Nicole and Dave and Twins

We just found out that George’s cousin Nicole and her husband Dave are expecting twins in the spring. Congratulations and more power to them! Although they didn’t ask us for name suggestions, I will observe that the name “George” hasn’t been bestowed upon anyone in the family for a few years now, so it might be time to dust it off again.

Ten Years—Yikes

For our tenth wedding anniversary, George and I stayed a night at a lovely inn in northern Maryland not that far from Gettysburg called Antrim 1844 (we gleefully dropped the kids at Felicie and Greg’s; they gleefully returned them the following day). We first took a Gettysburg bus tour, which brought back vivid childhood memories of standing on various battlefields (mostly empty) while my father puffed on a cigar and presumably imagined the battle unfolding around him. My mother and I, in contrast, stood around uncertainly wondering when it would be time for lunch.

Despite these memories, I bravely scheduled a two-hour bus tour of Gettysburg battlefield highlights, including Little Round Top (quite a view), the field where Pickett had his last charge (the land here was not as flat as it first appeared), and the spot where General Reynolds realized he had gotten out in front of his men and was shot in the neck. Now, I admit that my knowledge of history is spotty at best, but—even though I knew this was this biggest battle in North American history—I had no idea how big and sprawling the battlefield was. I sort of imagined it as a big field with a hill off to one side.

Our tour czar had an amazingly detailed knowledge of his subject. (He kept making references to “original sources.” I believe that the last time I went back and consulted an “original source” was in my utterly useless 10th grade AP history class.) He had a definite bias against a general named Sickles, whom he described as an FOA (Friend Of Abe’s) who disobeyed his orders and nearly lost the battle for the Union.

After the tour George and I took a walk through the quaint town of Gettysburg. At one point a gentleman in full Civil War-era battle dress passed by, tipped his hat to me, and gave me a pleasant “ma’am.” This struck us friendly and dangerously delusional at the same time.

The food at the inn was really, really good and the room was nice (although the broader neighborhood detracted somewhat from the “country” feeling). There was an element of the absurd, though: our inn experience included a procession of young male guides/porters that stood at all the doors, escorted guests from their rooms to the meals, and helped with luggage. Oddly enough, they all seemed disgruntled and hunched over, as if they’d been drafted into service.

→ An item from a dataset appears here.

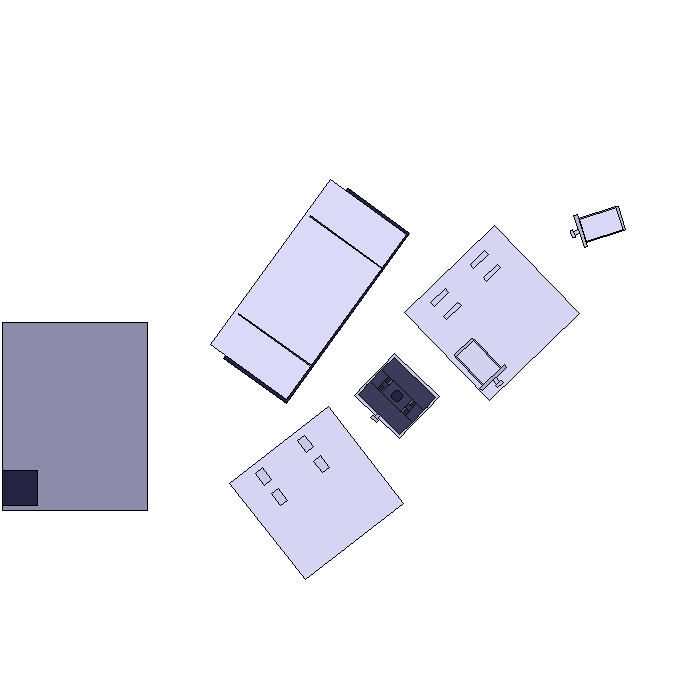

At the end of the weekend, Alexander left a note on Felicie’s refrigerator and asked her not to read it until after he and Nora had left: “Dear ant Felice and uncl greg thank you for leting us visit you can you tack us and my mom and my dad hicking agan love, Alexander Nora Mommy and daddy P.S. It was fun.”

Felicie reported that Nora kept her and Greg coming back to her room after bedtime by calling for one thing or another (delay is her thing these days). Felicie provided us a sample of some of Nora’s final tactics: “I'm a little bit hungry. Can I have a snack?” “No, you can’t have a snack.” “How about some juice?” “No, no juice. You already brushed your teeth. You can have water.” “Just a little bit of juice?” “No, no juice. Just water. Here, drink some water.” Nora apparently decided to give up after that.

George Update

We now have a bat dwelling clinging to the side of our house, but we have no evidence that any bats have moved in as of yet. Why the bat dwelling, you may ask? Well, last summer, when I was searching online for a reasonably priced metal bird bath, I came upon a website that also sold bat houses. George, who was reading over my shoulder, got very excited about the idea of “getting” some bats, especially as a way to control the insects in our yard. This horrified the neighbors, who were worried about potentially rabid bats flying around. At first, George was concerned that he’d have to choose between good neighborly relations and a bat house. But, it so happened that when our neighbors were on vacation on Cape Cod, the Boston Globe ran an article about towns in Massachusetts that were trying to attract bats as a method of insect (especially mosquito) control. This convinced them that George was not completely crazy. This is just a small example of how things tend to work out for George.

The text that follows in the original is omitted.